Mr. MONROE. Well, all I can say, Mr. Chairman, is that we knew nothing about this bill until the Monday before its submission to the Congress.

Senator MORSE. You had no idea that there was a movement on foot to seek to obtain such benefits as we find in this bill? Did this all come as a complete surprise to the carriers?

Mr. MONROE. It did to me.

Senator MORSE. Do you think it did to the negotiators for the carriers? Of course some of the provisions of S. 1313 are carryovers from past demands of the brotherhoods, so you did have that on record and a good many of their railroad periodicals in recent years have certainly set these goals up as objectives of the brotherhoods. You have seen that come out; isn't that true?

Mr. MONROE. I know, Mr. Chairman, but the retirement bill of last year granted an increase of 10 percent in benefits and we thought that would be satisfactory for at least awhile. We didn't expect it every

year.

Senator MORSE. Let me tie my point of view down to this comment: Let the record show if I thought that the carriers pleaded good faith and negotiated a 3-year wage pattern agreement with the brotherhoods, based upon any agreement, expressed or implied, that that was going to be the totality of the brotherhoods' request, except for the qualifying limitations you have expressed, and that you realized that something had to be done to finance the bill that was passed last year, then I would have a somewhat different attitude towards considering these requests than I would if the record showed that the carriers were not taken by surprise, that they just didn't include it in negotiations, that they did not attempt to get any comment on the part of the brotherhoods as to these benefits which, as I have said, I think would have to be considered as a part of the labor costs, and they didn't seek to get any commitments from the brotherhoods on them in their negotiations of the so-called pattern.

Mr. MONROE. I don't think that there is any reason to endeavor to secure any commitments. I said I wasn't on the negotiating committee, but I would see no reason why they should secure any commitments, for they just got benefit increases last year and we knew that some financing had to be done to take care of that increase.

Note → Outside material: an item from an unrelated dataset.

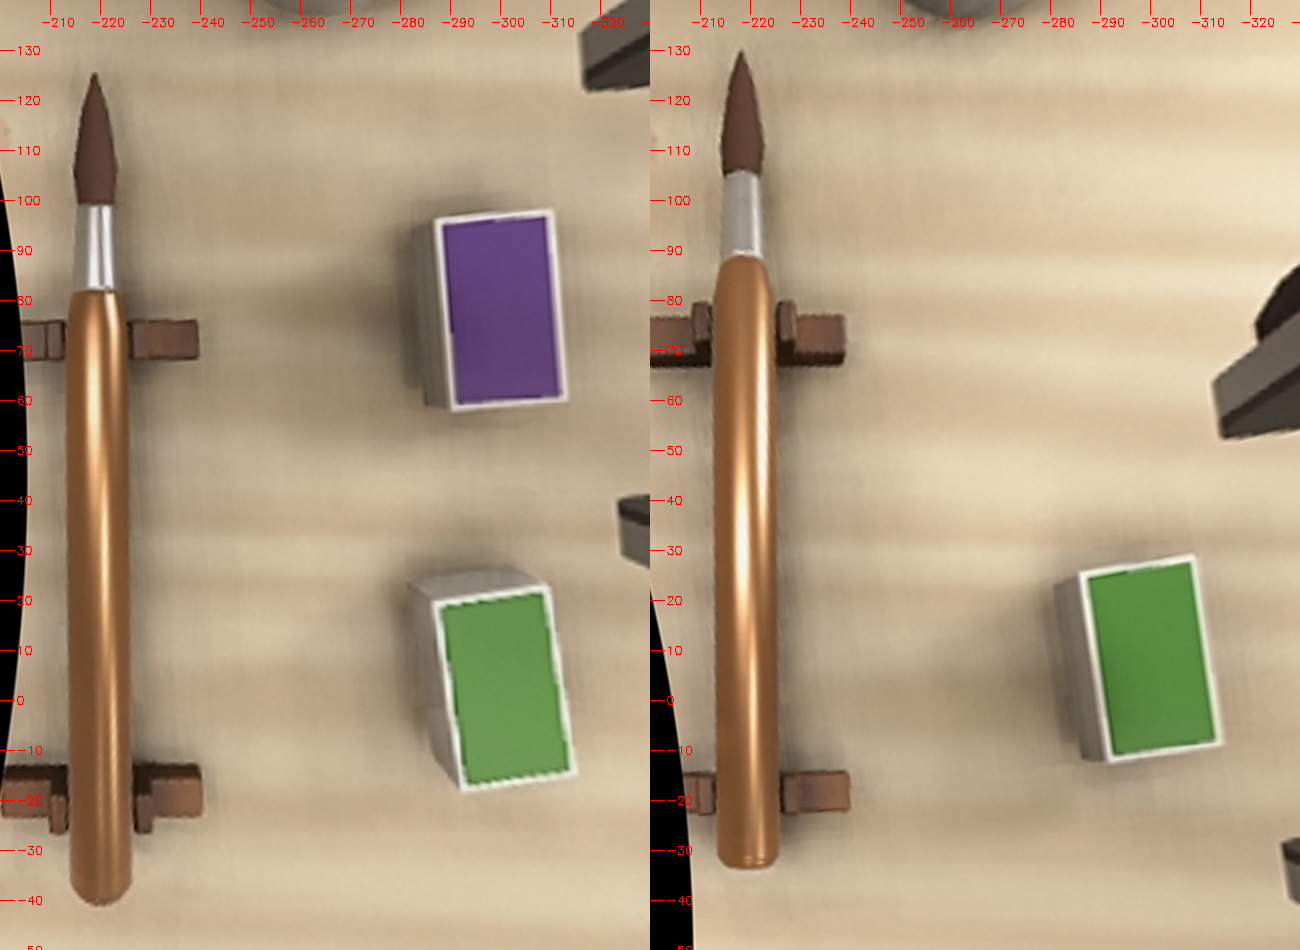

Senator MORSE. I see no reason for discussing it unless you had knowledge that the brotherhoods were thinking in terms of benefits over and above what were encompassed in last year's bill.

Mr. MONROE. We had no knowledge of it.

Senator MORSE. One other question. I have Mr. Bevan's statement here, and his exhibit Q-I am only asking for information-I want to call your attention to chart Q contained in the Bevan statement. It deals, Mr. Monroe, with financing of the so-called "equipments." Isn't it true that in recent years the railroads spent very substantial sums in amounts of interests on "equipment trusts" and this chart Q shows from 1956 to 1965 a considerable amount of interest for these equipment trust holders, which are somewhat like bondholders, are they not? It shows that they are getting in interest far in excess of what your stockholders are getting in dividends and this is all carried as costs. Is this not, however I speak loosely for descriptive purposesis this not a form of income as far as these equipment trusts and bondholders are concerned, while they are getting substantial interest payments?